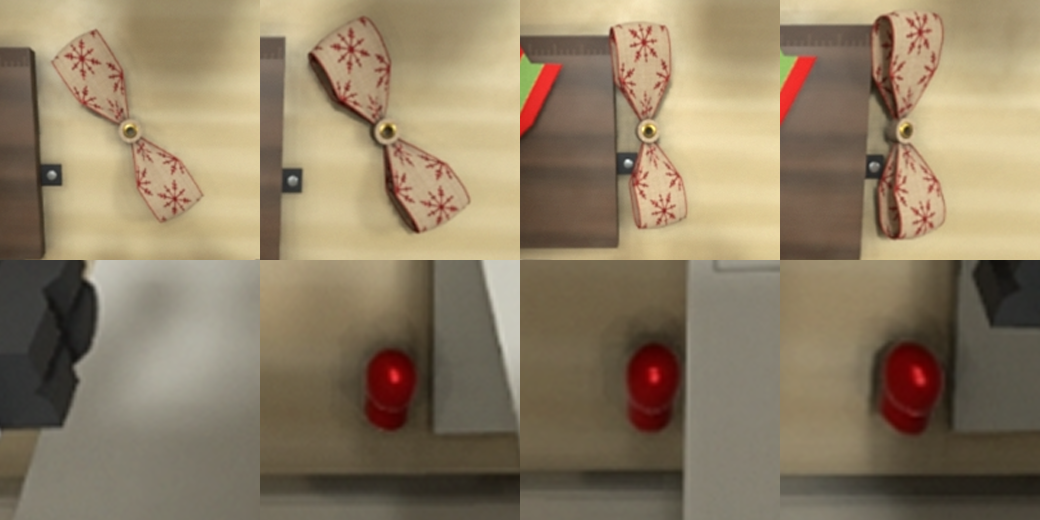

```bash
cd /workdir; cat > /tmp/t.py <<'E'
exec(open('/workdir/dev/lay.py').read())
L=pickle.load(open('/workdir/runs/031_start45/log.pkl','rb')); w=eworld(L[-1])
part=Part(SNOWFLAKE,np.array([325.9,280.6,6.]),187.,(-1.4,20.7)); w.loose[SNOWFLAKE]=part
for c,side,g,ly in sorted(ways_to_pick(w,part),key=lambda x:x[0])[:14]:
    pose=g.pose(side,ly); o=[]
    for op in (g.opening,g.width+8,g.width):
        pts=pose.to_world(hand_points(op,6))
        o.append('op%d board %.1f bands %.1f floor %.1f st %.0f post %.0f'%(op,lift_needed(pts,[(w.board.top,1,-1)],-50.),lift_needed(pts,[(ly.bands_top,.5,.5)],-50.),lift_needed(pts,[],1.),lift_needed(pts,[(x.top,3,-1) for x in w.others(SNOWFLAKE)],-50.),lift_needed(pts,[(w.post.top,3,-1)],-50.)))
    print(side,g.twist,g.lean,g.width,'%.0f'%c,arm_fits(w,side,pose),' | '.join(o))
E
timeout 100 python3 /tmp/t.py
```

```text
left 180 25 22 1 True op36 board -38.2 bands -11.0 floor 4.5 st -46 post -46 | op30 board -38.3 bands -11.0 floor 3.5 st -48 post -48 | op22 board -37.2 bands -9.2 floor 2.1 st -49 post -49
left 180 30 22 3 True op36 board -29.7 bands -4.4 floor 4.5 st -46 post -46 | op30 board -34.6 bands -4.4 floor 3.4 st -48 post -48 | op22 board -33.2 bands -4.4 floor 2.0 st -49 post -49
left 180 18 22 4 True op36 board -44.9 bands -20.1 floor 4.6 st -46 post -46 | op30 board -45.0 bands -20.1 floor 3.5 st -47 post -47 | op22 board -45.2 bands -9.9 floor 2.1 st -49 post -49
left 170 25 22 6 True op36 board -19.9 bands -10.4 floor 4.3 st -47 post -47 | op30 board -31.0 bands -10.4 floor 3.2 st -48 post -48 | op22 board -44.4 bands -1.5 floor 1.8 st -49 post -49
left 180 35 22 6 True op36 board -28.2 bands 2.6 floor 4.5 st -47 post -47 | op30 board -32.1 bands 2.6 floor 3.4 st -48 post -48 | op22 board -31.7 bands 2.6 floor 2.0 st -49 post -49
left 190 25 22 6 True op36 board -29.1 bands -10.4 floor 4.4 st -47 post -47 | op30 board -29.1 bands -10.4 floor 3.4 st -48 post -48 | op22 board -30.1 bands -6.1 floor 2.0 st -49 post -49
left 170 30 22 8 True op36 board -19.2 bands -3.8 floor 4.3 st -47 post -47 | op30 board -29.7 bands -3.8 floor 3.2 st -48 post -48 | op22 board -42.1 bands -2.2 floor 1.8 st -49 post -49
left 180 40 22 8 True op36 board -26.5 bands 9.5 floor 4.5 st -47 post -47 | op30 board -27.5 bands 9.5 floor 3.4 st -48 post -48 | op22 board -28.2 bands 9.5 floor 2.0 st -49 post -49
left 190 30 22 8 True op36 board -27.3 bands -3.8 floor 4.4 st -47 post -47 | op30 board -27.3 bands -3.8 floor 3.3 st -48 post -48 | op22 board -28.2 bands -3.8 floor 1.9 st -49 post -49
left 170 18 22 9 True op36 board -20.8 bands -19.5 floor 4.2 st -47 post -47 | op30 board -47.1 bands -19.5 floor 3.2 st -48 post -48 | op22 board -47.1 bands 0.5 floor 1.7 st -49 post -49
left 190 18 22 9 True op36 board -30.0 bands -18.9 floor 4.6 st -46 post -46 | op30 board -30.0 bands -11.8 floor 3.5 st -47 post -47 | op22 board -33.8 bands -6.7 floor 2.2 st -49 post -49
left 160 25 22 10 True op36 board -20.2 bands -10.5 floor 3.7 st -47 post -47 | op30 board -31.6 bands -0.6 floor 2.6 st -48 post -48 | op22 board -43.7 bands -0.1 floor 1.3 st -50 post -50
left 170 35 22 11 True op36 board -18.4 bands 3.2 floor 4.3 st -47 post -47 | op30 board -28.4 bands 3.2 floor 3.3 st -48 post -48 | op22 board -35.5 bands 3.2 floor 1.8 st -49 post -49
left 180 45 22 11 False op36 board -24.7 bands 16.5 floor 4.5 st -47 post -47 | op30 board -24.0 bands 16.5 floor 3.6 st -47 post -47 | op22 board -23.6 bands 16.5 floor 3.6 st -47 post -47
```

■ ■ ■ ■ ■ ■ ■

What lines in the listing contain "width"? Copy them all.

    for op in (g.opening,g.width+8,g.width):
    print(side,g.twist,g.lean,g.width,'%.0f'%c,arm_fits(w,side,pose),' | '.join(o))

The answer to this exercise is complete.